Alkaline phosphatase-activated prodrug system based on a bifunctional CuO NP tandem nanoenzyme for on-demand bacterial inactivation and wound disinfection.

Nanozymes are promising antimicrobials, as they produce reactive oxygen species (ROS). However, the intrinsic lack of selectivity of ROS in distinguishing normal flora from pathogenic bacteria deprives nanozymes of the necessary selectivities of ideal antimicrobials. Herein, we exploit the physiological conditions of bacteria (high alkaline phosphatase (ALP) expression) using a novel CuO nanoparticle (NP) nanoenzyme system to initiate an ALP-activated ROS prodrug system for use in the on-demand precision killing of bacteria. The prodrug strategy involves using 2-phospho-L-ascorbic acid trisodium salt (AAP) that catalyzes the ALP in pathogenic bacteria to generate ascorbic acid (AA), which is converted by the CuO NPs, with intrinsic ascorbate oxidase- and peroxidase-like activities, to produce ROS. Notably, the prodrug system selectively kills Escherichia coli (pathogenic bacteria), with minimal influence on Staphylococcus hominis (non-pathogenic bacteria) due to their different levels of ALP expression.

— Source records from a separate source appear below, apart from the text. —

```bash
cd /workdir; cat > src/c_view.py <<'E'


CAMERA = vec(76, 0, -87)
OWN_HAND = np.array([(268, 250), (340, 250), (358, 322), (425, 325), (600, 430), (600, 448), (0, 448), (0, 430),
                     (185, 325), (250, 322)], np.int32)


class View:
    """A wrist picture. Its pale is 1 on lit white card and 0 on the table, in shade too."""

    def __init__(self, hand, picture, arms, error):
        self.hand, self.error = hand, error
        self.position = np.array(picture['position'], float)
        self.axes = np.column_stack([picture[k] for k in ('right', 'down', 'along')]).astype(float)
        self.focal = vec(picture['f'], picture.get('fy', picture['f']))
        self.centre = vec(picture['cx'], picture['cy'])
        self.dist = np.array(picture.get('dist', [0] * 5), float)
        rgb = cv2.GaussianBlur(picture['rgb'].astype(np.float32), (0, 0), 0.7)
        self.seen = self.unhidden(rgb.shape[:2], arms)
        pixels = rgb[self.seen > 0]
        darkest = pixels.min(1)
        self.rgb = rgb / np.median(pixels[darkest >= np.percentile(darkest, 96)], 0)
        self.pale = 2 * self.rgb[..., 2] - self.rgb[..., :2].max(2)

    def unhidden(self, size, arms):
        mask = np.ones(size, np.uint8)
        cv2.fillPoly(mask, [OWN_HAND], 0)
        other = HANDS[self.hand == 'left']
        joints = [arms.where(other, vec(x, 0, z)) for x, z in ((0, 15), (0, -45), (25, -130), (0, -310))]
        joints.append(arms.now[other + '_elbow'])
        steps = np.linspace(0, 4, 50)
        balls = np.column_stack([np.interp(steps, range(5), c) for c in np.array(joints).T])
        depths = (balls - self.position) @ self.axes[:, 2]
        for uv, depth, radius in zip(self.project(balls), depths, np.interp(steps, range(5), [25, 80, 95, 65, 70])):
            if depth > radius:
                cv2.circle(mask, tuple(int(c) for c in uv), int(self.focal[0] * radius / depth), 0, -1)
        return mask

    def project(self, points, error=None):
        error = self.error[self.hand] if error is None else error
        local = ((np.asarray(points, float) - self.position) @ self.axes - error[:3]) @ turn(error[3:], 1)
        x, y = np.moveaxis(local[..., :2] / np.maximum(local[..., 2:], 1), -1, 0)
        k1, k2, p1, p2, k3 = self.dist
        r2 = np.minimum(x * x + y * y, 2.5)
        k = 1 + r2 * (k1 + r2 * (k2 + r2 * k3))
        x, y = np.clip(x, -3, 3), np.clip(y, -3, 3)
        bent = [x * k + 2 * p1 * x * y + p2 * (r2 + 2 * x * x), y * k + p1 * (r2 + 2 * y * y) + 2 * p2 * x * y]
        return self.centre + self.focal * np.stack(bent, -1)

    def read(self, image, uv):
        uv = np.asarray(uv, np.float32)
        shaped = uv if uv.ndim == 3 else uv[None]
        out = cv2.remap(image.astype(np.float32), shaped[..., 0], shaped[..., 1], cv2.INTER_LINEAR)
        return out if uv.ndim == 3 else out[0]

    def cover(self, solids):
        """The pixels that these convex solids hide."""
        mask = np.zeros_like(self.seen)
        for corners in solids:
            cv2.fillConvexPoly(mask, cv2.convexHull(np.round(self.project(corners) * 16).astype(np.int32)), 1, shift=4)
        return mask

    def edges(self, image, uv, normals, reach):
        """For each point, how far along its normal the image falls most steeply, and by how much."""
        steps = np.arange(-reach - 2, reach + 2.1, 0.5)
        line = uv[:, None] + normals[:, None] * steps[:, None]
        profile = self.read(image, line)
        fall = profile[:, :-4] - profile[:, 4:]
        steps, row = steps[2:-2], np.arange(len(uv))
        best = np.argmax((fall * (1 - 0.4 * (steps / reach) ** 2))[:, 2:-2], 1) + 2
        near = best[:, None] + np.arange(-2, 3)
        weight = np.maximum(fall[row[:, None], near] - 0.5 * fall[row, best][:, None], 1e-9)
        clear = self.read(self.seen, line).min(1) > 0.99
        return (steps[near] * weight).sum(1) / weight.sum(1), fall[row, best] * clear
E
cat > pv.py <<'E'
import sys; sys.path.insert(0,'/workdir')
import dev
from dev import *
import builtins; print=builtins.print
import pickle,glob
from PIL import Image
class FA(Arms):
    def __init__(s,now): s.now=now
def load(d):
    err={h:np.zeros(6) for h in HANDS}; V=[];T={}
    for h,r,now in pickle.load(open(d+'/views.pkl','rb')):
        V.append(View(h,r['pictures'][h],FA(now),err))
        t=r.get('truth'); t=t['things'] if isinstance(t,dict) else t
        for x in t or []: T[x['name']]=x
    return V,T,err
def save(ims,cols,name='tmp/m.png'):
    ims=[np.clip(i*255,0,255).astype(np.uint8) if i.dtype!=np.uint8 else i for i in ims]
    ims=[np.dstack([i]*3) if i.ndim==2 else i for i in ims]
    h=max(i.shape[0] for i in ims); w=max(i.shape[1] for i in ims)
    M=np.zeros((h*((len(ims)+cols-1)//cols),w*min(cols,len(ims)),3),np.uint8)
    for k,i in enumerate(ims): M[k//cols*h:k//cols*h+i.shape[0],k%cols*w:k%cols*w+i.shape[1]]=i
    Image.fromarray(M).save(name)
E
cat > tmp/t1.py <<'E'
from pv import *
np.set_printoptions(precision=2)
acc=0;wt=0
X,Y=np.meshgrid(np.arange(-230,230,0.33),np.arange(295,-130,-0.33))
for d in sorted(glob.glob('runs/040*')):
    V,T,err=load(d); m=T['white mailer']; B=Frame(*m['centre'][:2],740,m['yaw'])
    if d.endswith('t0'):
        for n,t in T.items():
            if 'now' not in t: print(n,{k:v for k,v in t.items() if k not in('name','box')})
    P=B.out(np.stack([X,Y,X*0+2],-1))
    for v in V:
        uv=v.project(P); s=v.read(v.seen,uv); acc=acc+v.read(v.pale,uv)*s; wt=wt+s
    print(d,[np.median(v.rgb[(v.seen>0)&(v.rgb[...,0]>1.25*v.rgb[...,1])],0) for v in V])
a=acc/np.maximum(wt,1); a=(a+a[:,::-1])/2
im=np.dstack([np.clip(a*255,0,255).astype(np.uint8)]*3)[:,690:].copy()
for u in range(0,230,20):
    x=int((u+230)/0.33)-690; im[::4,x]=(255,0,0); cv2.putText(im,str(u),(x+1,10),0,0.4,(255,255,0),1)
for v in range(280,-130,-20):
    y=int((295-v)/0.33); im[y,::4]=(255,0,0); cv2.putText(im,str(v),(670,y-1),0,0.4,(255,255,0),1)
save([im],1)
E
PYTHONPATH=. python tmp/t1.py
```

Compared to the CuO NPs/AA system, which generally depletes ROS during storage, CuO NPs/AAP exhibits a significantly higher stability without affecting its antibacterial activity. Furthermore, a rat model is used to indicate the applicability of the CuO NPs/AAP fibrin gel in wound disinfection in vivo with negligible side effects. This study reveals the therapeutic precision of this bifunctional tandem nanozyme platform against pathogenic bacteria in ALP-activated conditions.